The Abraham Accords and Iran topped the agenda this week at the Christians United for Israel's (CUFI) 17th annual Washington Summit, which also featured a presidential hint by former United States Ambassador to the United Nations Nikki Haley.
"Iran will keep cheating to get what it wants. Anything [President] Joe Biden signs will all but guarantee that Iran gets the bomb. No deal is better than a bad deal – and if this president signs any sort of deal, I'll make you a promise," Haley continued, "the next president will shred it on her first day in office."
After raucous applause she added, "Just sayin' – sometimes it takes a woman."
Haley also expressed full support for Israel doing what it must to destroy Iran's nuclear program.
"If America won't then Israel must – and we should help them," she said. "These threats are real and they are serious. But my faith tells me that Israel will survive."
CUFI is the largest pro-Israel organization in the United States, with 7.1 million members, according to its website. This week, at "A Night to Honor Israel" – which is part of the annual CUFI summit – CUFI Founder and Chairman John Hagee said that "Jews and Israel are synonymous."
"You cannot love one without loving the other. Anti-Zionism is anti-Israel, it is anti-Semitic," he said.
Israel's Ambassador to the United States Michael Herzog echoed these sentiments saying that he considers it part of his mission "to combat these dangerous trends here in America."
Anti-Semitism, he said, has found a home among anti-Zionists in the U.S.
"These anti-Zionists imply, and often openly state, that the Jewish people do not have a right to a state of their own – a blanket denial in Israel's right to exist."
Herzog also emphasized the importance of "a coordinated strategy … to push back against Iran's malign activities."
"Israel will not tolerate Iran as a nuclear threshold state.

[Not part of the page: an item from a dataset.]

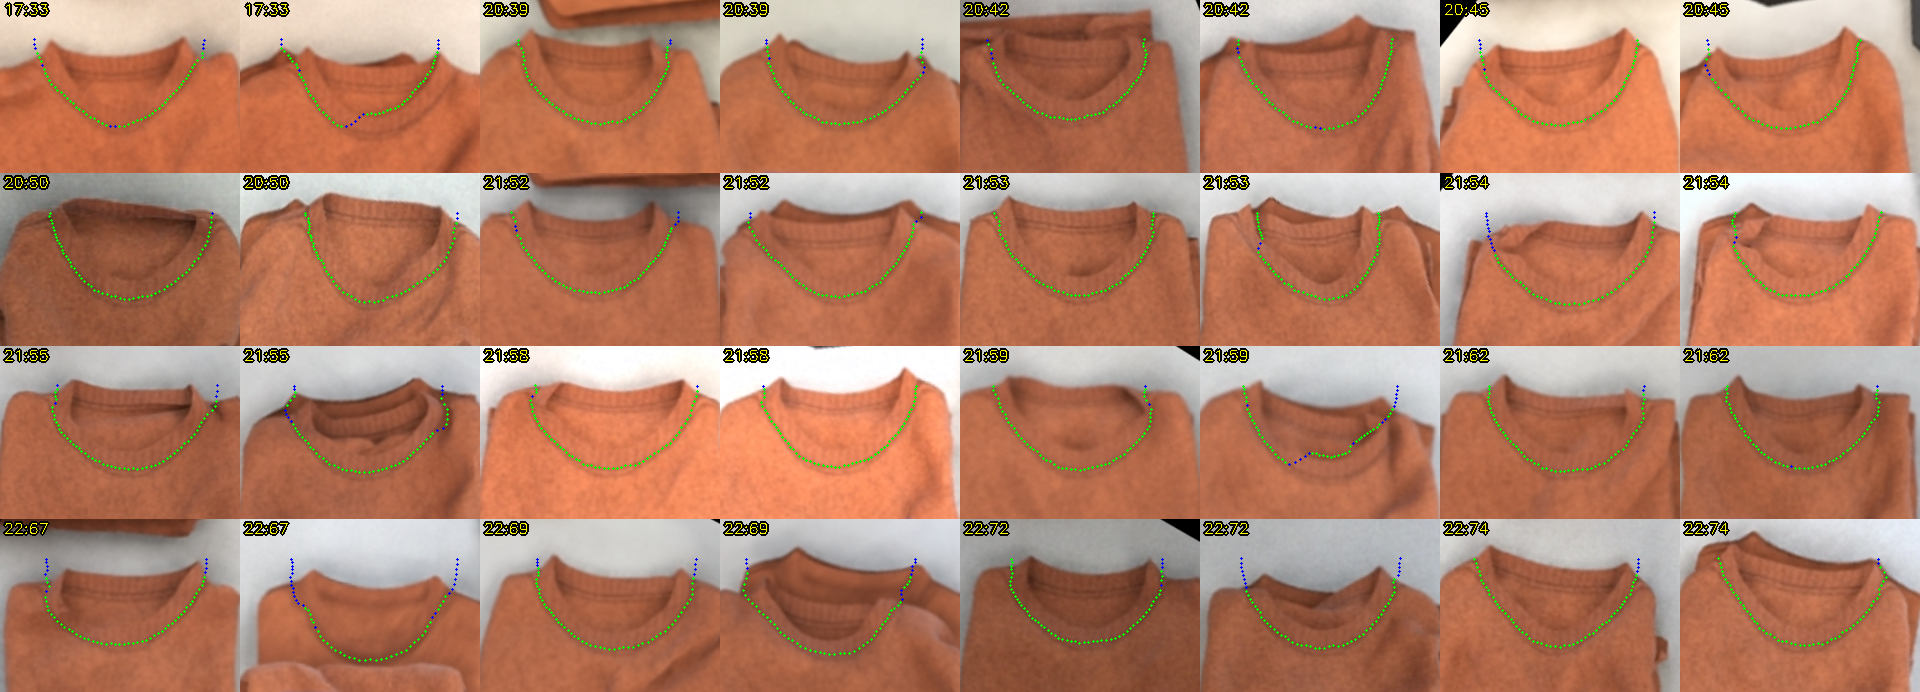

We will maintain our freedom of action to block Iran from realizing its malign goals," he said.
One of the weapons against Iran is the expansion of the Abraham Accords.
"Relations between Israel and the U.S. as well as relations between Jews and Christians specifically ... will push back against those forces threatening us."
In a pre-recorded address, Bahrain's Ambassador to the U.S. Sheikh Abdullah bin Rashid Al Khalifa said his nation and CUFI "share enough ideals and priorities to make it obvious that we should work more closely together."
Even with some disagreements, he said, the "children of Abraham are able to sit together with respect even if not in true agreement."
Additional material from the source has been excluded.